Final-year Geometric Modelling Course

1996 Exam

1

1. How does the depth buffer make pictures of three-dimensional objects?

2. Show how a face `model' can represent a non-solid object.

3. What is the difference between a face `model' and a boundary-representation (B-rep) model?

4. The extended Euler-Poincaré formula for checking topological consistency in a B-rep modeller is . What do the variables mean?

5. Draw a shape for which the simple Euler-Poincaré formula (F+V-E = 2) is not valid, and show that it isn't.

6. Some real objects have curved surfaces. Some simple geometric modellers have to approximate curved surfaces with small facets. Give an example of a use of a model where facets would be inconvenient.

7. Give an example of a use of a faceted model where the faceting wouldn't matter.

8. What sort of engineering components would a Duct-type modeller be good at modelling?

9. What can NURBS patches do that B-spline patches can't?

10. How does a NURBS differ from a B-spline mathematically?

11. In a design, it is important that a simple-shaped moving part does not hit a panel that is represented by a NURBS patch. What easy test would ensure that no collision occurred?

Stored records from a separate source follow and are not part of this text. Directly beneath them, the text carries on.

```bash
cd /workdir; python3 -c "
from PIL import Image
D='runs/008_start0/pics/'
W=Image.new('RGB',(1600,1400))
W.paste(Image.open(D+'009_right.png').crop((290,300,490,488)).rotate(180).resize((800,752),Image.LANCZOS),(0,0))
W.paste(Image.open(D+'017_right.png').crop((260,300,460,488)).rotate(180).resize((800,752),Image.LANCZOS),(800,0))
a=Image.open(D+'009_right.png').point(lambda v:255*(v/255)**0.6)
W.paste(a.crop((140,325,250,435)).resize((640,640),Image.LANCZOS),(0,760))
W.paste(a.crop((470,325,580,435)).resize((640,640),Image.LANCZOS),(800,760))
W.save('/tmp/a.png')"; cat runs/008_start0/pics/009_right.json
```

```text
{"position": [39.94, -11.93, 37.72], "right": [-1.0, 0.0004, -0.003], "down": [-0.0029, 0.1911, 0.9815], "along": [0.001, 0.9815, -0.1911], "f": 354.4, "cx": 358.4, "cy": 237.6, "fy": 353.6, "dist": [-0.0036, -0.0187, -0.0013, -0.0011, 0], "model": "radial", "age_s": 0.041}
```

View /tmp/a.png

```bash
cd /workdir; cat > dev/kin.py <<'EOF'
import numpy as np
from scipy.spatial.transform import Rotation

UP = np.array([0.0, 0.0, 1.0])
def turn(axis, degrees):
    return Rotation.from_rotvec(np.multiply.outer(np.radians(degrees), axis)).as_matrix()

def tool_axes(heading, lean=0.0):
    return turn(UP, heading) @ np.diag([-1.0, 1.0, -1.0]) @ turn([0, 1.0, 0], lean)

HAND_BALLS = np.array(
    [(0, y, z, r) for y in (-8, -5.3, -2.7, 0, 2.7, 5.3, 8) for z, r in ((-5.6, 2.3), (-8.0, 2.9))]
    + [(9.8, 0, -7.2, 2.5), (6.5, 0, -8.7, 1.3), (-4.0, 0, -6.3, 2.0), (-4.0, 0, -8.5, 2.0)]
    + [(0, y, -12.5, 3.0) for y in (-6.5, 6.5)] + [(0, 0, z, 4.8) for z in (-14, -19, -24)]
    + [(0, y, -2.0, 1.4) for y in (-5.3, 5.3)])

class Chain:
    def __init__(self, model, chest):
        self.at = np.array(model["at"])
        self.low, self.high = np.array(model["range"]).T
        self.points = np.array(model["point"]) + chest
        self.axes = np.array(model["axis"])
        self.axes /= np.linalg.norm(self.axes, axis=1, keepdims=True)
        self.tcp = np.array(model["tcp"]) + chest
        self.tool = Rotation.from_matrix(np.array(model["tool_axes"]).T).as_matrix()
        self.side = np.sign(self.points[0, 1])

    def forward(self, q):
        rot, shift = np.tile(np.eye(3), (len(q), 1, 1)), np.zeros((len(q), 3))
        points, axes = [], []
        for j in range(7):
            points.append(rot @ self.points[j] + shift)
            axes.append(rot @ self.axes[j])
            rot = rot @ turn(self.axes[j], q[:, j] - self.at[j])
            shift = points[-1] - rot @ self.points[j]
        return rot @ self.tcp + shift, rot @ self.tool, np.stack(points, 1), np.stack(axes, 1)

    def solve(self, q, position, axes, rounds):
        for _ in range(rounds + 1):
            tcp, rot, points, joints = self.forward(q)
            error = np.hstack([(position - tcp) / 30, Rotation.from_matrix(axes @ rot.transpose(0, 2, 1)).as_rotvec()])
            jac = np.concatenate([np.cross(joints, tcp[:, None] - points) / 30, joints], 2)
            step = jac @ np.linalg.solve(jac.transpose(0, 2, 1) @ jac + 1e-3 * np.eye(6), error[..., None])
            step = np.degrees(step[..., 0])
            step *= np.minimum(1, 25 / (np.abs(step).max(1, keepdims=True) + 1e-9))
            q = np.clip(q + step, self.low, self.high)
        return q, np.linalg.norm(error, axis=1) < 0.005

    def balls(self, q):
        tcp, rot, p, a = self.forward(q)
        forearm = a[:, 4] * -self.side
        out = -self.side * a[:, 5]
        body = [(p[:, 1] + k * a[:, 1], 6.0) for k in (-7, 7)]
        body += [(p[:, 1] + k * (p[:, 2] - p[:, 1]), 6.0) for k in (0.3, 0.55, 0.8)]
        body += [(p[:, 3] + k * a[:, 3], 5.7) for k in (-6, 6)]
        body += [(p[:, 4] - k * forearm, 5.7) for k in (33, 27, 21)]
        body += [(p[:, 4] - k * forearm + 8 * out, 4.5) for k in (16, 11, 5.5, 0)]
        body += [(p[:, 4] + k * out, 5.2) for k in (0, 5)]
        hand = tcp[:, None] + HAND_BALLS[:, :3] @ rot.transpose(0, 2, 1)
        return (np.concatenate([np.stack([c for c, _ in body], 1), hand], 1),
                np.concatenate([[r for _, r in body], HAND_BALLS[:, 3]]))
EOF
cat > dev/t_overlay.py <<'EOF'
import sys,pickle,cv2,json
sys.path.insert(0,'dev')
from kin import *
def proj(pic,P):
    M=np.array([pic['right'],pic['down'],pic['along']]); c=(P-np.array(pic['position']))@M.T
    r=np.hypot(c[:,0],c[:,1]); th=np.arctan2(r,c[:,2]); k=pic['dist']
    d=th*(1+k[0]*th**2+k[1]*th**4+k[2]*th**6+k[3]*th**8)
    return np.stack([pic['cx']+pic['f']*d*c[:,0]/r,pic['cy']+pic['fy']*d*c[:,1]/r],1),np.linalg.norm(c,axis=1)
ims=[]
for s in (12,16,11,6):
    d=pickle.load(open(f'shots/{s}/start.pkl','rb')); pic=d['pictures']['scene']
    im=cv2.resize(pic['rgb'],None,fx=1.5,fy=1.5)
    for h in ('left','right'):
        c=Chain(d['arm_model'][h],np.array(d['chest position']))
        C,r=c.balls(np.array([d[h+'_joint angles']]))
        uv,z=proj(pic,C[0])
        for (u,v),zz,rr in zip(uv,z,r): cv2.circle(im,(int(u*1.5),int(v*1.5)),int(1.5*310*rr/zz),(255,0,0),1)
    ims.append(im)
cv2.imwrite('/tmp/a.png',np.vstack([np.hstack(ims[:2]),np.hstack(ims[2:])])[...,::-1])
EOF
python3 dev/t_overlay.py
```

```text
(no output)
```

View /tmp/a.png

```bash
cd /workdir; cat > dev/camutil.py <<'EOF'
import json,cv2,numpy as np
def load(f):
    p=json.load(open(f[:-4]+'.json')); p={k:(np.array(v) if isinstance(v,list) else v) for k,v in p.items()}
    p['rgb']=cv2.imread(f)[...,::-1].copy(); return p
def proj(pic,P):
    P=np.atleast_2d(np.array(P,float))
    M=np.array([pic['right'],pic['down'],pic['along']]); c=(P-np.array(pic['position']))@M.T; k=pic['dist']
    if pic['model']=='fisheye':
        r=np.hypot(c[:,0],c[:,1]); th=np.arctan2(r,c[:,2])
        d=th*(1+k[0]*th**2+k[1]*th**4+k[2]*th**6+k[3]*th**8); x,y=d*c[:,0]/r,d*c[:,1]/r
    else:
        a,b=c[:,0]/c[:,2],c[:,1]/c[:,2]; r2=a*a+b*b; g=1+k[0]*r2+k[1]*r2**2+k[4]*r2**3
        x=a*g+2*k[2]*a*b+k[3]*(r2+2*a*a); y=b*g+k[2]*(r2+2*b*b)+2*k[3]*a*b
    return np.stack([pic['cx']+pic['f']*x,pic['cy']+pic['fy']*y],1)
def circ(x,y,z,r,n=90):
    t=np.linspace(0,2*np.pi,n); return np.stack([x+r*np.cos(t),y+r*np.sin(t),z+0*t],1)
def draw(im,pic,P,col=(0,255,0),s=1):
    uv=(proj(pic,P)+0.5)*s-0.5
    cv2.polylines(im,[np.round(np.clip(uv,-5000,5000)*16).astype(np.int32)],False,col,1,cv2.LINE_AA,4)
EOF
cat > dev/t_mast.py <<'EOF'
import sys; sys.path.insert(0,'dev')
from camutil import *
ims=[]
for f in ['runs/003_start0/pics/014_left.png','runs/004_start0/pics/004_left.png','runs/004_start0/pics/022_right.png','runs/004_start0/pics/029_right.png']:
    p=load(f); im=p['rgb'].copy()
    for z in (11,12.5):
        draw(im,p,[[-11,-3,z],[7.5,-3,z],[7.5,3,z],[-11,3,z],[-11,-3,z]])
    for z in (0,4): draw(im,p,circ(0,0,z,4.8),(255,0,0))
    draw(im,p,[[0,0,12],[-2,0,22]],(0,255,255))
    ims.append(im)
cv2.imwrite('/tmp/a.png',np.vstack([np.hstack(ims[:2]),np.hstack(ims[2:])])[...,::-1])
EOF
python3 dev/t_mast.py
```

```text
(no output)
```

12. How can the difference operator be removed from set-theoretic (CSG) models?

13. What is the implicit inequality that defines a sphere of radius 4 centred at the point (5,3,9)? (Don't multiply out the brackets.)

14. Why is interval arithmetic useful with solids represented by implicit inequalities?

15. In feature recognition, what is destructive solid geometry?

16. What is the backwards-growing feature recognition technique?

17. Why is it easier, in general, to make a picture of a boundary-representation geometric model than of a set-theoretic one?

18. What are attributes in a geometric modeller?

19. A T-slot-cutter (long thin cylindrical shaft, short fat cutting cylinder at the bottom) moves in a horizontal straight line in a vertical-axis milling machine. What shape would it sweep out?

20. Are most commercial geometric modellers B-rep or set-theoretic? Give a reason for your answer.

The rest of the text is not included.